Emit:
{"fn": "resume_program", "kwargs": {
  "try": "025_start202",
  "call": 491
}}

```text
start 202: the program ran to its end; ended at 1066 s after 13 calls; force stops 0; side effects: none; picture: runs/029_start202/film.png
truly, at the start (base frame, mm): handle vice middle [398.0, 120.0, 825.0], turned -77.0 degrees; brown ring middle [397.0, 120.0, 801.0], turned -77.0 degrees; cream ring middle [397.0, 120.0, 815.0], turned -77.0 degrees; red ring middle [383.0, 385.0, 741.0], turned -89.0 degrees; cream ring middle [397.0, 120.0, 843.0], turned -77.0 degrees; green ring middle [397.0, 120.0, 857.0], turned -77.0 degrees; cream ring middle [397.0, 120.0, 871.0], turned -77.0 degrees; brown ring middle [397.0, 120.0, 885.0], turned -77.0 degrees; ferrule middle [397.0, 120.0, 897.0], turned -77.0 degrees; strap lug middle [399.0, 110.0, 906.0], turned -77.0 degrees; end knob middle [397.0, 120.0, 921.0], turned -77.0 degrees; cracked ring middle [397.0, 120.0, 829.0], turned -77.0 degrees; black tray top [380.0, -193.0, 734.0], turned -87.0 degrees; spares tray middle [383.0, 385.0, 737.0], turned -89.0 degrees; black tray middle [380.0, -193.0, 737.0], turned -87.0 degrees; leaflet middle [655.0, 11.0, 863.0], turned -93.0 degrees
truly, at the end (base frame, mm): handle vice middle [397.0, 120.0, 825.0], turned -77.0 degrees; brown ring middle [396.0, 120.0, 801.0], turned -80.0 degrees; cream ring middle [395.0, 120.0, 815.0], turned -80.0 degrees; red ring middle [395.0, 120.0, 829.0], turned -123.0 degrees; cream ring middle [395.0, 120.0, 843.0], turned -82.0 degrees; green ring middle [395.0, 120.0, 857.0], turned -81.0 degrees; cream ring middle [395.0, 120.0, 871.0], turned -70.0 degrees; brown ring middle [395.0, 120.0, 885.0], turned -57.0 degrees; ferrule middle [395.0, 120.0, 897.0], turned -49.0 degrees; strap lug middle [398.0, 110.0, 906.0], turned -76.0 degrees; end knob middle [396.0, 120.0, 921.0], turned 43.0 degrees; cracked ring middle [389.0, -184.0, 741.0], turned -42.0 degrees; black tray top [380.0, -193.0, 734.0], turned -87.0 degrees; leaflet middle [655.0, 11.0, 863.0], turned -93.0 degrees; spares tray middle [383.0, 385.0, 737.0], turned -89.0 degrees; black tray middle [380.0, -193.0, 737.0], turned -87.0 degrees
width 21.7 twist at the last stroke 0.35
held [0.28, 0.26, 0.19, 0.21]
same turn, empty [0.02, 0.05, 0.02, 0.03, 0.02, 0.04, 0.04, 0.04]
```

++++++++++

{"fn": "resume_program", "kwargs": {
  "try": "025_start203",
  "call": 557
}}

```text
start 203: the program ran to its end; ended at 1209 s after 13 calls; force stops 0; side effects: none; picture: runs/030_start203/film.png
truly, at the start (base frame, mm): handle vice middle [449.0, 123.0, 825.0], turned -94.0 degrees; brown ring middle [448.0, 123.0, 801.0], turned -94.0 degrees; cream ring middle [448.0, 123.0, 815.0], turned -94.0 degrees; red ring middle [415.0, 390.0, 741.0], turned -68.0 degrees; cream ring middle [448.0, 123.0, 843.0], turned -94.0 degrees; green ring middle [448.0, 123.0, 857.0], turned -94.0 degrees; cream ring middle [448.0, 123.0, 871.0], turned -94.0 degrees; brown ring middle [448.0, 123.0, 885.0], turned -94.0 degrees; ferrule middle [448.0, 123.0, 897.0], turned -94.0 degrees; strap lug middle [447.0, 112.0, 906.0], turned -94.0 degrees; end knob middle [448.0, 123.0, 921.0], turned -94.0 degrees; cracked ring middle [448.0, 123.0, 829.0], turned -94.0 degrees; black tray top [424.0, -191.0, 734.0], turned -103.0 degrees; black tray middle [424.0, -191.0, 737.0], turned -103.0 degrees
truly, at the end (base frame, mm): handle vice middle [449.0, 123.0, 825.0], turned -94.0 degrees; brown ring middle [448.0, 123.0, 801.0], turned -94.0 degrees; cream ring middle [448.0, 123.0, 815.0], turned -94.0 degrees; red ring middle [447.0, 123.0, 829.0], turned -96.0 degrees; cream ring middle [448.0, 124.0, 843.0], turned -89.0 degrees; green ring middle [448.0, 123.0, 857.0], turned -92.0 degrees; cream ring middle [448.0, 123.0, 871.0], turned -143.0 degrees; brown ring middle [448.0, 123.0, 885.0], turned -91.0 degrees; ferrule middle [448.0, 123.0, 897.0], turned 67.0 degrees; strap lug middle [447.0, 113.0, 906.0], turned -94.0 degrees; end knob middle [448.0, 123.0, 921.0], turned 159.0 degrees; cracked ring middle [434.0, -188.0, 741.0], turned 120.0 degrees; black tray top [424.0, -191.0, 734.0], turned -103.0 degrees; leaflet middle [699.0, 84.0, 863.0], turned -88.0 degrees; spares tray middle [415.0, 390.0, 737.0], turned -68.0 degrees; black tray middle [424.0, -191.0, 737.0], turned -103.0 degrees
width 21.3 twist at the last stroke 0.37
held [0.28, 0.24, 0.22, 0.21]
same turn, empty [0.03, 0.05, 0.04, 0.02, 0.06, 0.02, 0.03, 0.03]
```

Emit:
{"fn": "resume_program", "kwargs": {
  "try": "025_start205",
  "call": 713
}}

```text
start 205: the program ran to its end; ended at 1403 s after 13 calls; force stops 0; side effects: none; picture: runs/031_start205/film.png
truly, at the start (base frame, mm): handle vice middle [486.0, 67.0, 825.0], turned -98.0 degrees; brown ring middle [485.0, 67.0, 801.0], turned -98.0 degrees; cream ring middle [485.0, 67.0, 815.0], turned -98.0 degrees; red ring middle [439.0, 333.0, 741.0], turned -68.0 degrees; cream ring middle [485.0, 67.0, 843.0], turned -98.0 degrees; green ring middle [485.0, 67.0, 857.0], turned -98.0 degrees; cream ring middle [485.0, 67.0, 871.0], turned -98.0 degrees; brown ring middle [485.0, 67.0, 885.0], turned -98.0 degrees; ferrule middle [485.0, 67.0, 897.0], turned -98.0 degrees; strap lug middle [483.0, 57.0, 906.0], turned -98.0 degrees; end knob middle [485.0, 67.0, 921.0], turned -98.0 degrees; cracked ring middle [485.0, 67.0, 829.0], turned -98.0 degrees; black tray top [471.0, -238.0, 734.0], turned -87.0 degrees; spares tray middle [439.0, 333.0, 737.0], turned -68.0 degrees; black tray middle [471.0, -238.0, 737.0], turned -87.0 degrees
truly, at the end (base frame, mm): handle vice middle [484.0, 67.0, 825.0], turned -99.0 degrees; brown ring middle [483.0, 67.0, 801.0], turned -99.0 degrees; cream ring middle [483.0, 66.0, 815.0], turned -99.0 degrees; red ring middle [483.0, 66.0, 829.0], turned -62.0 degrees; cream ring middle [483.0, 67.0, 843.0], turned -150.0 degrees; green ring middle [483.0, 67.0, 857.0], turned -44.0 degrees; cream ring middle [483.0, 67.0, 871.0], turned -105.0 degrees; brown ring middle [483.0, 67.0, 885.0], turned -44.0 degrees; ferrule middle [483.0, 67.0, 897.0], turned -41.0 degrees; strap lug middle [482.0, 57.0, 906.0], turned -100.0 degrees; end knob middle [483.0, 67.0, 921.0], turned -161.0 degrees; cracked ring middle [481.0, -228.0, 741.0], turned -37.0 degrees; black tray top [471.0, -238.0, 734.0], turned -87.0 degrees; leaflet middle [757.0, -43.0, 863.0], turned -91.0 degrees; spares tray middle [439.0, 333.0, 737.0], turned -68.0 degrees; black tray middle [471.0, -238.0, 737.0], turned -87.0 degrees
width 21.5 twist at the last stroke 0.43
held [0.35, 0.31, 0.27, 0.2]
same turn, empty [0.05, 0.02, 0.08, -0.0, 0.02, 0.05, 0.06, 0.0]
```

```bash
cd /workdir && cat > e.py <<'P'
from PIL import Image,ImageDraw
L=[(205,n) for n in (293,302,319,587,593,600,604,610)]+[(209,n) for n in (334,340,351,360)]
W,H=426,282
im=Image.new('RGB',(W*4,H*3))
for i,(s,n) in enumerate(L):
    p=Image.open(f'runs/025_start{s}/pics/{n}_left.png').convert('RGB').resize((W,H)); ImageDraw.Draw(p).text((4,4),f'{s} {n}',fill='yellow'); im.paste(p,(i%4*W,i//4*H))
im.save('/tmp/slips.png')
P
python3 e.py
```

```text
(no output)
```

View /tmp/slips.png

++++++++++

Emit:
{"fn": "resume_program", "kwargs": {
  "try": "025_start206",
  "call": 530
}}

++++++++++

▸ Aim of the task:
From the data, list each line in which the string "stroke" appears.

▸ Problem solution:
width 21.7 twist at the last stroke 0.35
width 21.3 twist at the last stroke 0.37
width 21.5 twist at the last stroke 0.43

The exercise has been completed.